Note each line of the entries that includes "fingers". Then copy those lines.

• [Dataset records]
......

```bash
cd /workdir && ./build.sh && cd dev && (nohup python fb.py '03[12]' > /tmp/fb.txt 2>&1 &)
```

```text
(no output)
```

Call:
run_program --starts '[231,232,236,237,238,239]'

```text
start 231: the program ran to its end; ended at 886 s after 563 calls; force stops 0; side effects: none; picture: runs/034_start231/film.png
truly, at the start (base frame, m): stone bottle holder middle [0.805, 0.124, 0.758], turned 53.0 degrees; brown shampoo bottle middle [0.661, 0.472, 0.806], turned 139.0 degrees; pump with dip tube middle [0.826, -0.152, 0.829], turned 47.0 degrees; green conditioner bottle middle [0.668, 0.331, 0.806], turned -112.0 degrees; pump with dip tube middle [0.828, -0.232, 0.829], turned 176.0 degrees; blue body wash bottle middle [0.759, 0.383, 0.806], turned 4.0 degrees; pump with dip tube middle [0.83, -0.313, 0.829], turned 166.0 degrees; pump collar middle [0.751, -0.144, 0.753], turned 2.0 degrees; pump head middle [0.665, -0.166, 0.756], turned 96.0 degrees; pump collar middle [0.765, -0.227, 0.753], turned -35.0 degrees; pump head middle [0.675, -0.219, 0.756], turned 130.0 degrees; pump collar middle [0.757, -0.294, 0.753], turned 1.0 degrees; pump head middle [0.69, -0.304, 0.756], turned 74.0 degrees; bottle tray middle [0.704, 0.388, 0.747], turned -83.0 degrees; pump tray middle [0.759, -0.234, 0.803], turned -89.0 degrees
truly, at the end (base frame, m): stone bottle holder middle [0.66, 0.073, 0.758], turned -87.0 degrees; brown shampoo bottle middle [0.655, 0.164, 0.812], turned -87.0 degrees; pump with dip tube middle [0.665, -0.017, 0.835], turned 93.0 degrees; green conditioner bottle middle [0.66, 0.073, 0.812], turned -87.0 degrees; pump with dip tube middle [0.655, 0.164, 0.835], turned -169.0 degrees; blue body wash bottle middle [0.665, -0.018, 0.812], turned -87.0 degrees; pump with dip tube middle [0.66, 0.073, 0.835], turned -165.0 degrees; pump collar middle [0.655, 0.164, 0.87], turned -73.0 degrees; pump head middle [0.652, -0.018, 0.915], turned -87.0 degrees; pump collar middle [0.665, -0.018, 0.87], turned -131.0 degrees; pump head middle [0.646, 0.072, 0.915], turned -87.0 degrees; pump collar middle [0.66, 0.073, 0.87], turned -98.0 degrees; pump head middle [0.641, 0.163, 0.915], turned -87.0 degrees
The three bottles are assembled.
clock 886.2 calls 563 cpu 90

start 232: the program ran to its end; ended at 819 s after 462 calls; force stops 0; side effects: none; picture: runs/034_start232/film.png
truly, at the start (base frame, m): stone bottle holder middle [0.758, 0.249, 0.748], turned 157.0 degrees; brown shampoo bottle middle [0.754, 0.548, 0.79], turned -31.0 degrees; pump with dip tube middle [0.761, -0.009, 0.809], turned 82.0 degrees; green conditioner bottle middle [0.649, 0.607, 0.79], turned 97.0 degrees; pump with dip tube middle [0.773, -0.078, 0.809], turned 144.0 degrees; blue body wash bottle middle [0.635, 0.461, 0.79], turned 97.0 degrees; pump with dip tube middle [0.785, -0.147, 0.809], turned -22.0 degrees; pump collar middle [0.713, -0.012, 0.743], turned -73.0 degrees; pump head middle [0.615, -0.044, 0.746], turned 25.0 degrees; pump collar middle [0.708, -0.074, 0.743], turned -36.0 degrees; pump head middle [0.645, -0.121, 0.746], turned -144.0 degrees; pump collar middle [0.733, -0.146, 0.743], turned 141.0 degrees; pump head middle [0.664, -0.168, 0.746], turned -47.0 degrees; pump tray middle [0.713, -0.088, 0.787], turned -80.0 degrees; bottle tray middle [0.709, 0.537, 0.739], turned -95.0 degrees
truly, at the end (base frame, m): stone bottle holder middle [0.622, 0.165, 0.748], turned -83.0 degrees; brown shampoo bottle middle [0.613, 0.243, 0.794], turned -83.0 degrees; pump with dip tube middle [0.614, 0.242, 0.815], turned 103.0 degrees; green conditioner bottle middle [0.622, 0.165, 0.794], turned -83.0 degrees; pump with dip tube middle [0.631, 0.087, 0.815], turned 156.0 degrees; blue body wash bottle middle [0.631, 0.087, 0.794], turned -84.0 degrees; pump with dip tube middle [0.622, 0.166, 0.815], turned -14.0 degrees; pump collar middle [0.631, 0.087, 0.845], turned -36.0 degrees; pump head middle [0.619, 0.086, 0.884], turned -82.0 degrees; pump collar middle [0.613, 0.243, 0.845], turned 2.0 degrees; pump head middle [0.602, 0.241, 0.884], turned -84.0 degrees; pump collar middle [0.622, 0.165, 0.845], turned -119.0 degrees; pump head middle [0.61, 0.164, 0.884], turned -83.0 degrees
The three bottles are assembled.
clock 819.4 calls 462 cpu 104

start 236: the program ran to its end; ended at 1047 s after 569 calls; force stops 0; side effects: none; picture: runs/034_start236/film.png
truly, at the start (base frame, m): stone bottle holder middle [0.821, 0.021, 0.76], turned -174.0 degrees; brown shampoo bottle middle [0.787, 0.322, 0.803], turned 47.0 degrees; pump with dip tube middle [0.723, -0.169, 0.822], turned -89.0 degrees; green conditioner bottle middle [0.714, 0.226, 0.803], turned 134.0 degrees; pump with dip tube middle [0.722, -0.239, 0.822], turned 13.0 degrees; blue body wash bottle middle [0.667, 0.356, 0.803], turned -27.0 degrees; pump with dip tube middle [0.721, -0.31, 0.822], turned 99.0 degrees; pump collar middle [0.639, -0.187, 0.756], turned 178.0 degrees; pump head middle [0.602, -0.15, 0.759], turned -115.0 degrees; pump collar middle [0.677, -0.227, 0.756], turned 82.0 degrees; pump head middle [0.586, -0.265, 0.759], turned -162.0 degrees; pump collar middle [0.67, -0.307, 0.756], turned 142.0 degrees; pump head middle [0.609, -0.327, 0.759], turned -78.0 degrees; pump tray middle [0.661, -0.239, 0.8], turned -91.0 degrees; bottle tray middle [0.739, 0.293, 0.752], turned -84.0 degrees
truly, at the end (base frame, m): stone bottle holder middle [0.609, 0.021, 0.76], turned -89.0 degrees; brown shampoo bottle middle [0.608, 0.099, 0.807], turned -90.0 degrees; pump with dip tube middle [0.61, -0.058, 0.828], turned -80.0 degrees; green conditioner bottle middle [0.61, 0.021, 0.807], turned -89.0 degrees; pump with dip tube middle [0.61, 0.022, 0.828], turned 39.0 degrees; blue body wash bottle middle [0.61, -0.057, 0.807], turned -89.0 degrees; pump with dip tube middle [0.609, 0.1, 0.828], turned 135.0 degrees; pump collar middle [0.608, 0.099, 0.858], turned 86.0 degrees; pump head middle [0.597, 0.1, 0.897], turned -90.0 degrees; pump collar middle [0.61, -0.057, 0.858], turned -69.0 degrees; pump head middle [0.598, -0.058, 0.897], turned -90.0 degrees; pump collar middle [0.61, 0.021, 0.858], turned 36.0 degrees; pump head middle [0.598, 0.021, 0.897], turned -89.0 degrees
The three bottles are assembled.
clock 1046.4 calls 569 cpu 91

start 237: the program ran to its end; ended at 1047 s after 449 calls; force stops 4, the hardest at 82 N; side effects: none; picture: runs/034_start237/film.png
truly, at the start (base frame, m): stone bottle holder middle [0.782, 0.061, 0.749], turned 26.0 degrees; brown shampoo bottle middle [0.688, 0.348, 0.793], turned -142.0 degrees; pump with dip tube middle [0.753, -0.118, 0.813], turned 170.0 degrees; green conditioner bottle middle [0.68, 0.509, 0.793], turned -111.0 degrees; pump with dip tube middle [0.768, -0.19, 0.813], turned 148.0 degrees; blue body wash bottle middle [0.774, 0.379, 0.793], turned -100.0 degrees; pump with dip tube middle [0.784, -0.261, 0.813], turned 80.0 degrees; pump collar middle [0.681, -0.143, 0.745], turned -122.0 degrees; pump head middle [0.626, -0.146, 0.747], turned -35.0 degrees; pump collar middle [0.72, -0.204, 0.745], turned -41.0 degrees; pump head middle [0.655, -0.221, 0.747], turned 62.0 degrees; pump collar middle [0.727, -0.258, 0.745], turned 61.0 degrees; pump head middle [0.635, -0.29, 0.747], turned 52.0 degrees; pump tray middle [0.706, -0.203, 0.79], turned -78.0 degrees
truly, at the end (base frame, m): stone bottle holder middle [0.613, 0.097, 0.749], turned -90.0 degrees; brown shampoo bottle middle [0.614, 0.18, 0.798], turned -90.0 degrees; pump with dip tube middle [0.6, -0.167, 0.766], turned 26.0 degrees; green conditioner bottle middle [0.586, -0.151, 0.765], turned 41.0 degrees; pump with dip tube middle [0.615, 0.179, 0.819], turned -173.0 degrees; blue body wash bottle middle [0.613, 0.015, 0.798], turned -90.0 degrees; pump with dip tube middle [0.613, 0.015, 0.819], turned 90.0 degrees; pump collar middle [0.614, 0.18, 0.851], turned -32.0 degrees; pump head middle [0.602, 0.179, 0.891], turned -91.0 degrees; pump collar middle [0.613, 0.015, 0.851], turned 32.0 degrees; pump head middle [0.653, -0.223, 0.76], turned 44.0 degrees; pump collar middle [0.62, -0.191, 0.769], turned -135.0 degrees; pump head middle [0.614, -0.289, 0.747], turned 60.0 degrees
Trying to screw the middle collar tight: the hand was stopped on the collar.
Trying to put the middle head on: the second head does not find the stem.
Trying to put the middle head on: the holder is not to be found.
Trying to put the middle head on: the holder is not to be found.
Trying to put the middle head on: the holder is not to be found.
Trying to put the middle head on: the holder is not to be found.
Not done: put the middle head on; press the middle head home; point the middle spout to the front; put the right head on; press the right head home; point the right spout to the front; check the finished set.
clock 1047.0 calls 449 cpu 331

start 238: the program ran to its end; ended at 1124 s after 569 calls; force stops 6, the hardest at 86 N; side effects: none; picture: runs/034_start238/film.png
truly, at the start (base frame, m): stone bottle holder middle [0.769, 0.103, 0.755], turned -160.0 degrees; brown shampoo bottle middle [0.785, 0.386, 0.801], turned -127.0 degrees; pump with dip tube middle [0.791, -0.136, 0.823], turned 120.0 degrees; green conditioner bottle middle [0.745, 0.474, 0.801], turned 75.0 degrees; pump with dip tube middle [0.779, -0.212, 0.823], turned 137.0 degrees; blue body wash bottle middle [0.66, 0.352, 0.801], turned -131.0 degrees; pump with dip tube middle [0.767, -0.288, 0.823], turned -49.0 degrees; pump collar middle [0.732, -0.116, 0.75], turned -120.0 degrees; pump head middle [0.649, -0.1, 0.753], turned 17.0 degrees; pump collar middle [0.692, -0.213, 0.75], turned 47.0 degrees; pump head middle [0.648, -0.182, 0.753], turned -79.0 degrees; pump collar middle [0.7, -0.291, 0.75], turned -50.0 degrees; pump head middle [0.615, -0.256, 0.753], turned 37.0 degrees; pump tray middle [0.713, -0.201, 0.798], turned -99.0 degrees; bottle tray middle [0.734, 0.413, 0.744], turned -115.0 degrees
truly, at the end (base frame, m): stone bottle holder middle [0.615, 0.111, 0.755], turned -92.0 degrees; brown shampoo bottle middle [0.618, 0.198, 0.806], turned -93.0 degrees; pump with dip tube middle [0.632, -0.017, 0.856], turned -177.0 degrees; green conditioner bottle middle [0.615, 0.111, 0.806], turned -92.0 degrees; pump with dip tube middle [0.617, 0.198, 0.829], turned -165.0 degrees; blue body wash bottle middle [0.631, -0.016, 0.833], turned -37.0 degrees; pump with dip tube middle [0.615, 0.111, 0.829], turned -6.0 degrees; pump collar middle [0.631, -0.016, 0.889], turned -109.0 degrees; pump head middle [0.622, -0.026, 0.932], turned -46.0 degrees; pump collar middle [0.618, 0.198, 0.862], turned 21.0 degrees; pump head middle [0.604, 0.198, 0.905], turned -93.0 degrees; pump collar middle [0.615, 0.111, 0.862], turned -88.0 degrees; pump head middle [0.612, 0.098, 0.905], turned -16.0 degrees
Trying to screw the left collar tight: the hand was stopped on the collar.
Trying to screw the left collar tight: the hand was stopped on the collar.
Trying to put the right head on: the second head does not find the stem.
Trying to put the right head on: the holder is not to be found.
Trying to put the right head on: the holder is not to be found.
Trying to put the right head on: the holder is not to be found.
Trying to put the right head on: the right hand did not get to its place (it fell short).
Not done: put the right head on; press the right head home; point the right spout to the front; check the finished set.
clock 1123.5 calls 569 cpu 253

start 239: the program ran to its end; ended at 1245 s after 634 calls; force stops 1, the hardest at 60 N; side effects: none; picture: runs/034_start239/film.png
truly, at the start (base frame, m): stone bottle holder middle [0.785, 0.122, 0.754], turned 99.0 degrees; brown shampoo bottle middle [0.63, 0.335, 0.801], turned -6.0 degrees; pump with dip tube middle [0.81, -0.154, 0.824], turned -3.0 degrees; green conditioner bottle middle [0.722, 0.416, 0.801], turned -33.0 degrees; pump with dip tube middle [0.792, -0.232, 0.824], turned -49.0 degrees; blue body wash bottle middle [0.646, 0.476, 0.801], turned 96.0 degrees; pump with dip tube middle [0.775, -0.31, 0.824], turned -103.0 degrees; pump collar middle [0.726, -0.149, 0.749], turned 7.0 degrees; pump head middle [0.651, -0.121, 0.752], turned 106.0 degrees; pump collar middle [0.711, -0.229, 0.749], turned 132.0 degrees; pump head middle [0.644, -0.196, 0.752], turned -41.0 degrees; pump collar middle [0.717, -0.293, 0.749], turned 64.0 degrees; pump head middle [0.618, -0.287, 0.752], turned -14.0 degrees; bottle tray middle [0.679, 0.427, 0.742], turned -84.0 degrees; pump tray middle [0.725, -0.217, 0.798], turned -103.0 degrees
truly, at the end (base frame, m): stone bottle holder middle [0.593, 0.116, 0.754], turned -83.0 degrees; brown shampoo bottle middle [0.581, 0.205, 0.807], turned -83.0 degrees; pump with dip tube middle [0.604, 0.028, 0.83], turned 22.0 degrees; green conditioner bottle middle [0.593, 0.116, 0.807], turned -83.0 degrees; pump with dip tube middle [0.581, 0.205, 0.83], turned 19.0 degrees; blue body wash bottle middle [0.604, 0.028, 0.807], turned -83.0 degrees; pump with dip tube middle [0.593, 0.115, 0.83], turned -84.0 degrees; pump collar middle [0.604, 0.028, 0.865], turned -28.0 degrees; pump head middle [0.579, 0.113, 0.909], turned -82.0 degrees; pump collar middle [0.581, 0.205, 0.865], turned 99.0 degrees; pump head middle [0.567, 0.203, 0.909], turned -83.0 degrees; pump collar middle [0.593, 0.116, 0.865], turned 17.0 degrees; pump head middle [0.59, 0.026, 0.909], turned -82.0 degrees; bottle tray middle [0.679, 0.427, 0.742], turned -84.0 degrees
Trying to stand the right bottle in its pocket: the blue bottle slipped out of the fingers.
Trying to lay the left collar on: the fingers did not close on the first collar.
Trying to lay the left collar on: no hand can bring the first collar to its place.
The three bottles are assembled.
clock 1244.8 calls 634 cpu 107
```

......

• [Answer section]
Trying to stand the right bottle in its pocket: the blue bottle slipped out of the fingers.
Trying to lay the left collar on: the fingers did not close on the first collar.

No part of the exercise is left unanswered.